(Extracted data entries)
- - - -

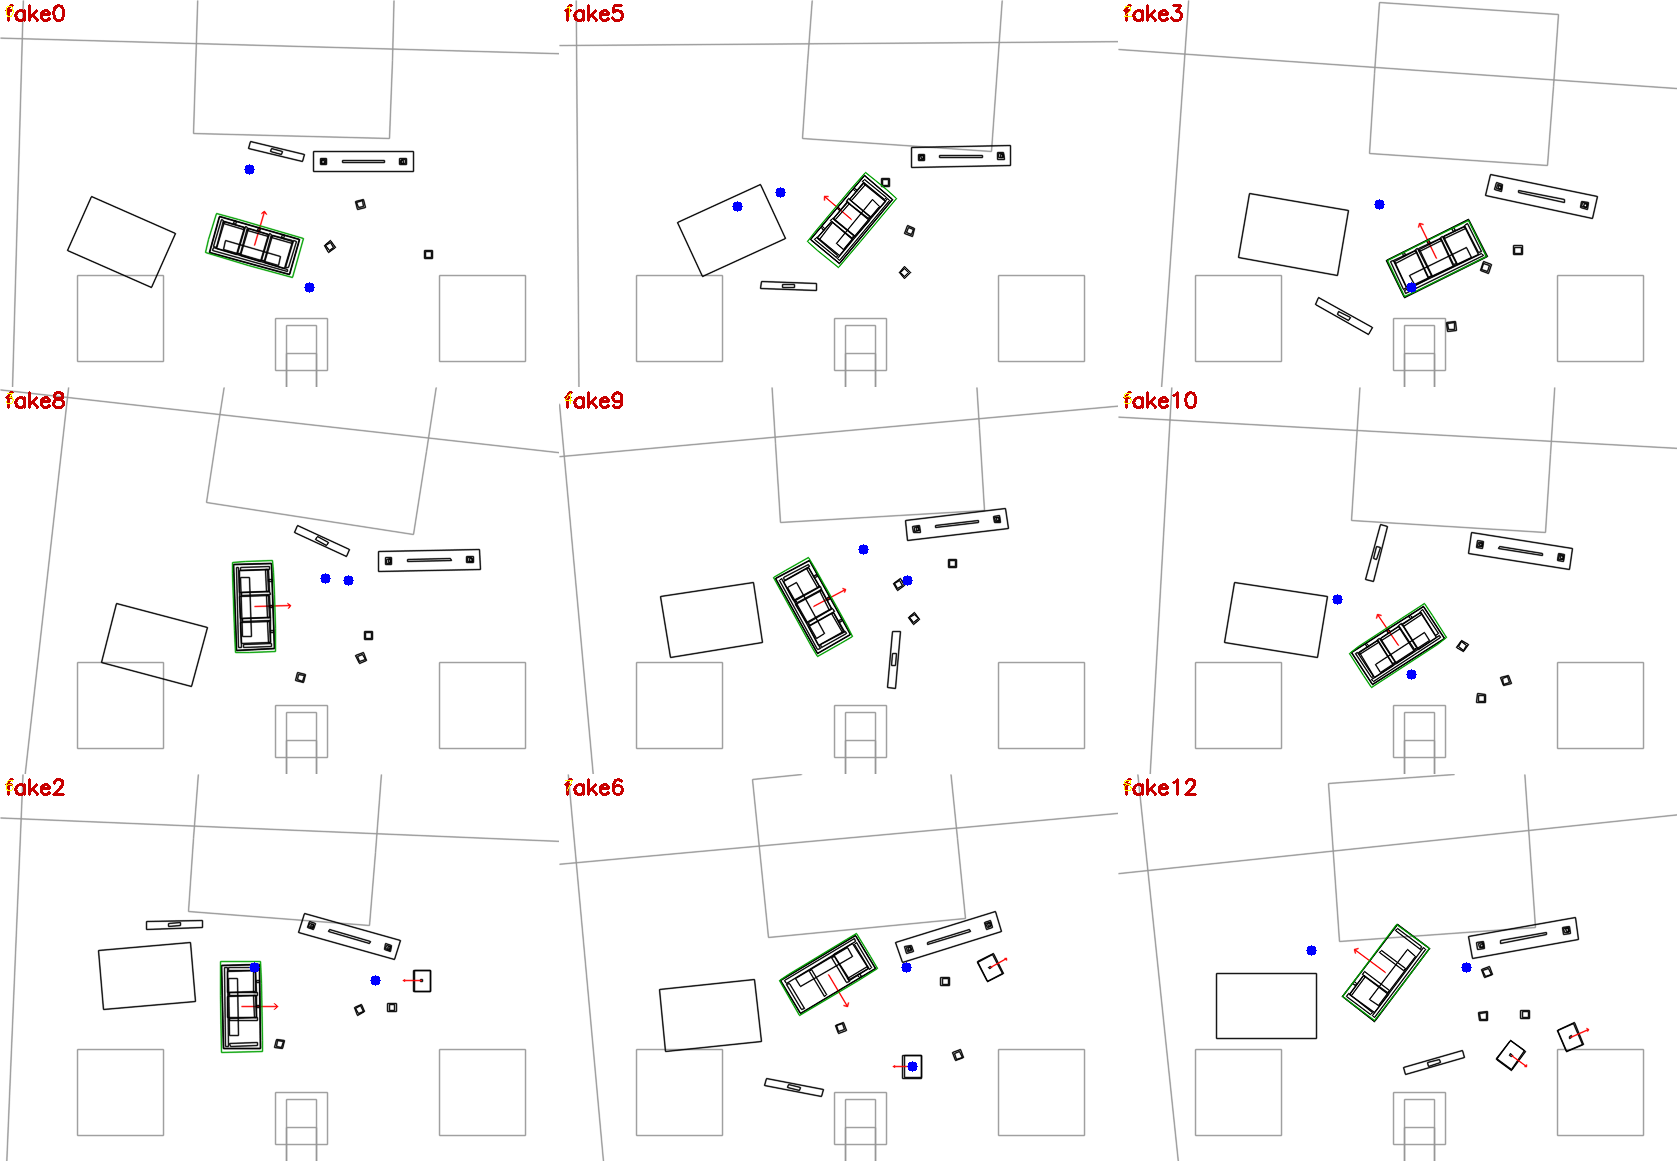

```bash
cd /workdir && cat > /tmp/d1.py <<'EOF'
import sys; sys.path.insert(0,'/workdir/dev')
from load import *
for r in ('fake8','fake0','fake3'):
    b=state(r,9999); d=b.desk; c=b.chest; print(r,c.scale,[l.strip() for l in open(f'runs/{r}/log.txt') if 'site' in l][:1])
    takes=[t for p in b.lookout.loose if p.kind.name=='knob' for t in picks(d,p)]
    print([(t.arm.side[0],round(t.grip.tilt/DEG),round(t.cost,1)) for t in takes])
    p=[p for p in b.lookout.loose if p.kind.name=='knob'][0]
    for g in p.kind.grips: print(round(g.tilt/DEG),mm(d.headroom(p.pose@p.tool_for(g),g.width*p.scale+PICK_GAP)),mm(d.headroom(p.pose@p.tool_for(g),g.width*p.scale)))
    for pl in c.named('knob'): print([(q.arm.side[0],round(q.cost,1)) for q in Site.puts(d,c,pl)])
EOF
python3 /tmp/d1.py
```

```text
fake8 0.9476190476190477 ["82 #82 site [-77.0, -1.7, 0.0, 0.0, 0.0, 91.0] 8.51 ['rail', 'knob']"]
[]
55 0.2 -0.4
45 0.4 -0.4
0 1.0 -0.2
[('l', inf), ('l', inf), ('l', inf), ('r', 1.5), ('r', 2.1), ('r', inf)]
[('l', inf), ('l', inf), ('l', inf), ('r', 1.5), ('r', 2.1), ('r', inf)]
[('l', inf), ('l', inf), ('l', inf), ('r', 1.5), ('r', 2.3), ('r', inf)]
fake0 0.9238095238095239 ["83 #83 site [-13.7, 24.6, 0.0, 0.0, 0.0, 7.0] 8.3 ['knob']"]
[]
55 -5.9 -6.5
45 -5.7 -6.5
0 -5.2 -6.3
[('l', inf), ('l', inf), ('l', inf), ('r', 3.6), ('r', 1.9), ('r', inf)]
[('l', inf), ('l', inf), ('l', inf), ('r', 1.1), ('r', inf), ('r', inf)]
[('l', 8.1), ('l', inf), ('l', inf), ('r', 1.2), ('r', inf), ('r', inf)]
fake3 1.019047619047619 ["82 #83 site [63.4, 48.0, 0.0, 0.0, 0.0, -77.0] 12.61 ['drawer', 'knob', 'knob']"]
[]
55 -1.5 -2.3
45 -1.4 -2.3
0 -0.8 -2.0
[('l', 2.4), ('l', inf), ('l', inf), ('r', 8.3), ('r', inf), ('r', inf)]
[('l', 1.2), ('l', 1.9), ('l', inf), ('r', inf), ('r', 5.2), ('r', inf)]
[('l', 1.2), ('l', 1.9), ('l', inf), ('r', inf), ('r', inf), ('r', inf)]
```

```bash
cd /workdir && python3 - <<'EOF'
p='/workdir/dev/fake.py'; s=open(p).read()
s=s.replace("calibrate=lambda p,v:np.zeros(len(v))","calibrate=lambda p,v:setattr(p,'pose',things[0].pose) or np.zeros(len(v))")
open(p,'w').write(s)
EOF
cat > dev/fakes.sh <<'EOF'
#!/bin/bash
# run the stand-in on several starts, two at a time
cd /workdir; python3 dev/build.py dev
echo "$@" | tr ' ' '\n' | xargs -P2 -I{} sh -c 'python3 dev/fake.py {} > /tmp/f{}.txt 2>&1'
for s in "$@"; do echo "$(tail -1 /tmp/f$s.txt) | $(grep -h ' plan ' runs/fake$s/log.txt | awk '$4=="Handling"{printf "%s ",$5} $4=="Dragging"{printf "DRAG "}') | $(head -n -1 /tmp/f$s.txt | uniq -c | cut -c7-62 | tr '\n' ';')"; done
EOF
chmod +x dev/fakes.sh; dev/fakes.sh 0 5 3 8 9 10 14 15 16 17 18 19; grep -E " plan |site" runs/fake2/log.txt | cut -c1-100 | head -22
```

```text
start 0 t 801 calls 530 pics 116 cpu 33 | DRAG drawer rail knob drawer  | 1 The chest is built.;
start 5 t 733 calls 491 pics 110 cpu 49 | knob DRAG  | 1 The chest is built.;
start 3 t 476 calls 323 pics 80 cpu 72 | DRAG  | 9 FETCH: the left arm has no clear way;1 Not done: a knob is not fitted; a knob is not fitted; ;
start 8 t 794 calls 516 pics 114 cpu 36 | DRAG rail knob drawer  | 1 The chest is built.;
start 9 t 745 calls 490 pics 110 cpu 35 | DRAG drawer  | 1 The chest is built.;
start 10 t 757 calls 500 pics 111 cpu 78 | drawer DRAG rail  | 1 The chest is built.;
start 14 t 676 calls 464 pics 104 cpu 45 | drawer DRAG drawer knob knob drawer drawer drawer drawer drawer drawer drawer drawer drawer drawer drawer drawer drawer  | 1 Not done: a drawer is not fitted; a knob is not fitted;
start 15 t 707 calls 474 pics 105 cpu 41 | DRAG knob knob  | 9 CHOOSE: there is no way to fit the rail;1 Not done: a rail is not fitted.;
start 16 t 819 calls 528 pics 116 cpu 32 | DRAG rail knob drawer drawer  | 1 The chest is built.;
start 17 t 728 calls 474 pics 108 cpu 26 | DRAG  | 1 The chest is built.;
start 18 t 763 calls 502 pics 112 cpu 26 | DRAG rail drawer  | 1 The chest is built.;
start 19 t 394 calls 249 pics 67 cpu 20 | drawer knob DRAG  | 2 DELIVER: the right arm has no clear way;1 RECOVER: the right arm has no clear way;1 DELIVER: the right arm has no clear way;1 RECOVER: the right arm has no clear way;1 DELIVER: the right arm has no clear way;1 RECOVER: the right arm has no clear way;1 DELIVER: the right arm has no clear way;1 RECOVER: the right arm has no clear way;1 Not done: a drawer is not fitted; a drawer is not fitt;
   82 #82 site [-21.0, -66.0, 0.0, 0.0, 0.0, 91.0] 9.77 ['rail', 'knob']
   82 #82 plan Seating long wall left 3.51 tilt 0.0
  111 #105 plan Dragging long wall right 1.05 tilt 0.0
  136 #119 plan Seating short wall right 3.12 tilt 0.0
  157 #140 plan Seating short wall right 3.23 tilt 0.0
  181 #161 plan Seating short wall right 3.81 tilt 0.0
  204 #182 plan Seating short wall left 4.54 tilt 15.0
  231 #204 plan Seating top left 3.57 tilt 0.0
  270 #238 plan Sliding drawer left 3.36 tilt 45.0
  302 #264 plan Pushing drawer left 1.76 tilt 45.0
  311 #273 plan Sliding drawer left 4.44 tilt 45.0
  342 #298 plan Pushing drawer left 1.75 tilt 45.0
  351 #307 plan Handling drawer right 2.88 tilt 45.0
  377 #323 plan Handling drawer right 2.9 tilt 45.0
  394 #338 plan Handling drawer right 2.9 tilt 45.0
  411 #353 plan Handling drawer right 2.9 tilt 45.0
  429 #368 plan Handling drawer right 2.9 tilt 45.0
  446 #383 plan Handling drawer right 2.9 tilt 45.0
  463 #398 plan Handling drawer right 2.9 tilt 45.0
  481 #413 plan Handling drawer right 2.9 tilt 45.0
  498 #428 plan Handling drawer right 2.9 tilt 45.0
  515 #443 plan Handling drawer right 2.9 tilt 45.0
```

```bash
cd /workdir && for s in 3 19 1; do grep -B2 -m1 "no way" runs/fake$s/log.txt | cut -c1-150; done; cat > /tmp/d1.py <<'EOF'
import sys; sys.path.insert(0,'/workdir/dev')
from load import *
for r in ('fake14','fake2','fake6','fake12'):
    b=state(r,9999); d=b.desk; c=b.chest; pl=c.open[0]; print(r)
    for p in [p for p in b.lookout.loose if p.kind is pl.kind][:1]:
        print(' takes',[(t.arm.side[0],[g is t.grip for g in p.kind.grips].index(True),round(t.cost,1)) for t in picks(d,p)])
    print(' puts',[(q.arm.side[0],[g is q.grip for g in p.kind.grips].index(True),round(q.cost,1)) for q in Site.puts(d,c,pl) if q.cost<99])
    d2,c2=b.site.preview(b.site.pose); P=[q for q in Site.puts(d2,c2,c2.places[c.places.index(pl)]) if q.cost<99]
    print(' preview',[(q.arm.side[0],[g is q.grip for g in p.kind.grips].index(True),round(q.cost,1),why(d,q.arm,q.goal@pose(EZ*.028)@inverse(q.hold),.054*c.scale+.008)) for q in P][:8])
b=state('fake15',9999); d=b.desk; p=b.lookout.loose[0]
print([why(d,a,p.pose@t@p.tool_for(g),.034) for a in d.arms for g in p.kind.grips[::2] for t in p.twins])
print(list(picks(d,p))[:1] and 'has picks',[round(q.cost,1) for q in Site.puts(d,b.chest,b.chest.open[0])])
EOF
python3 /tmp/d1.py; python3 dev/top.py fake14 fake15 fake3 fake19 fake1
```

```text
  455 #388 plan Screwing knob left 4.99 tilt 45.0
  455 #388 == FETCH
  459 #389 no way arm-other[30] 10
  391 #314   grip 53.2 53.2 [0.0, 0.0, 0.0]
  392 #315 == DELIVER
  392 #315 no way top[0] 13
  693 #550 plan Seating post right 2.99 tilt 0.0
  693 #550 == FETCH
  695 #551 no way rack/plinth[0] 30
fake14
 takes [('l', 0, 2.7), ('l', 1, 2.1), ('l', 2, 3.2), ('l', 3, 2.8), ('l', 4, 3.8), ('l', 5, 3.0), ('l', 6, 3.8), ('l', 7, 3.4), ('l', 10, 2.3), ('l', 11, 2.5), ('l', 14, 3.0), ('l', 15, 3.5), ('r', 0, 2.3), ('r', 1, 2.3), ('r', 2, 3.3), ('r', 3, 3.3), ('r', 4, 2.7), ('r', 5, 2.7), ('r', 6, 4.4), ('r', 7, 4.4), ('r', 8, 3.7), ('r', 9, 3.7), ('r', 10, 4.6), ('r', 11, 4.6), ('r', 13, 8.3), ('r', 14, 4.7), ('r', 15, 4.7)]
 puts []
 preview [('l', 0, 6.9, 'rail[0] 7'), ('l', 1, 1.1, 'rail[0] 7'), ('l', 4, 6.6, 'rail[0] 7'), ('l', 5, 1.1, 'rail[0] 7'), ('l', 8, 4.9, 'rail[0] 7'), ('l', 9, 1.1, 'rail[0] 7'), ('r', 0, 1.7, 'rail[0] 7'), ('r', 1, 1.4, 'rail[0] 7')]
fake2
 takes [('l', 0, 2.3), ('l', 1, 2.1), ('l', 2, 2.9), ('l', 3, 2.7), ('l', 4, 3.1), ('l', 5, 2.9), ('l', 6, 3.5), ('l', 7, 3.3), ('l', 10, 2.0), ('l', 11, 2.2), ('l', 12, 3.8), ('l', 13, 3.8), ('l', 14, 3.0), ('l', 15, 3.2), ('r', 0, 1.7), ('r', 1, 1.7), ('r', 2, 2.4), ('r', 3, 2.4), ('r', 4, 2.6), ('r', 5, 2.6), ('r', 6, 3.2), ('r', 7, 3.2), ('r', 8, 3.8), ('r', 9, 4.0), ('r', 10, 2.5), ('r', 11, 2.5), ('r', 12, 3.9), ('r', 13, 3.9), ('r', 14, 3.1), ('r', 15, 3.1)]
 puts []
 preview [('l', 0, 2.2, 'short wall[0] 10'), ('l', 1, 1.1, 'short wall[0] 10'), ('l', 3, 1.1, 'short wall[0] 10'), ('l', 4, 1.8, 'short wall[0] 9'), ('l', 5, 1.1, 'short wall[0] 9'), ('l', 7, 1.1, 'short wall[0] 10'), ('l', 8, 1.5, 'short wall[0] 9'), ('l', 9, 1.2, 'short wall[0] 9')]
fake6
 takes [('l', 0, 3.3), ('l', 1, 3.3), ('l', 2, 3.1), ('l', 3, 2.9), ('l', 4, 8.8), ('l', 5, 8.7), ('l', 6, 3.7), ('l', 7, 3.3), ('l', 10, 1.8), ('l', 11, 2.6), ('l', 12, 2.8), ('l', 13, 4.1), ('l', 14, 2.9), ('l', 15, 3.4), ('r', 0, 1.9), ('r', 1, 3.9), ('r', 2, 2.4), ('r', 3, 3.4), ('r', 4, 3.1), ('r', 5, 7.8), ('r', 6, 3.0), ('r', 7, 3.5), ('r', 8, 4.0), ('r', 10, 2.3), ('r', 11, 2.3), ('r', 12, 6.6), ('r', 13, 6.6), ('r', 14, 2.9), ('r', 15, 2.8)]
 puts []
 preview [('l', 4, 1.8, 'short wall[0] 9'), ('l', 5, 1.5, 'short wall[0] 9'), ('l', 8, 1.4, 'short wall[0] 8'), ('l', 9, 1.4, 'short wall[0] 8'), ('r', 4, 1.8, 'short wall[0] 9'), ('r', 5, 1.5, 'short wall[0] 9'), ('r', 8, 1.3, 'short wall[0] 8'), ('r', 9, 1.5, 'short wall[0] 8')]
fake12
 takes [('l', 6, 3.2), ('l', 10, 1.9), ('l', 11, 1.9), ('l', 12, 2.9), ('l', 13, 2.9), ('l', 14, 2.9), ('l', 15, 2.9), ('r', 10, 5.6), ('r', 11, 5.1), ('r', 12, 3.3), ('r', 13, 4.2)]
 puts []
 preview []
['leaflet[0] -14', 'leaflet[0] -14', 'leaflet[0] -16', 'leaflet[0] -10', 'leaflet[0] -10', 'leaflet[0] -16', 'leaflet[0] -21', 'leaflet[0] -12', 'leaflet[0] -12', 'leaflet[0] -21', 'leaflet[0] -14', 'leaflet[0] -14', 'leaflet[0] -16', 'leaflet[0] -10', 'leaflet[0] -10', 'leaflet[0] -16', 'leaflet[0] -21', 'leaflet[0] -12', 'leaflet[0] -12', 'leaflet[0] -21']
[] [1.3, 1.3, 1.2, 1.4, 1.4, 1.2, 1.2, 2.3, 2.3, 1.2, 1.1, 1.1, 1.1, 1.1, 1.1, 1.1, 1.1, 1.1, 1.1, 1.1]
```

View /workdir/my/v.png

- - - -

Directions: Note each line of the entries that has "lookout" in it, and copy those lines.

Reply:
    takes=[t for p in b.lookout.loose if p.kind.name=='knob' for t in picks(d,p)]
    p=[p for p in b.lookout.loose if p.kind.name=='knob'][0]
    for p in [p for p in b.lookout.loose if p.kind is pl.kind][:1]:
b=state('fake15',9999); d=b.desk; p=b.lookout.loose[0]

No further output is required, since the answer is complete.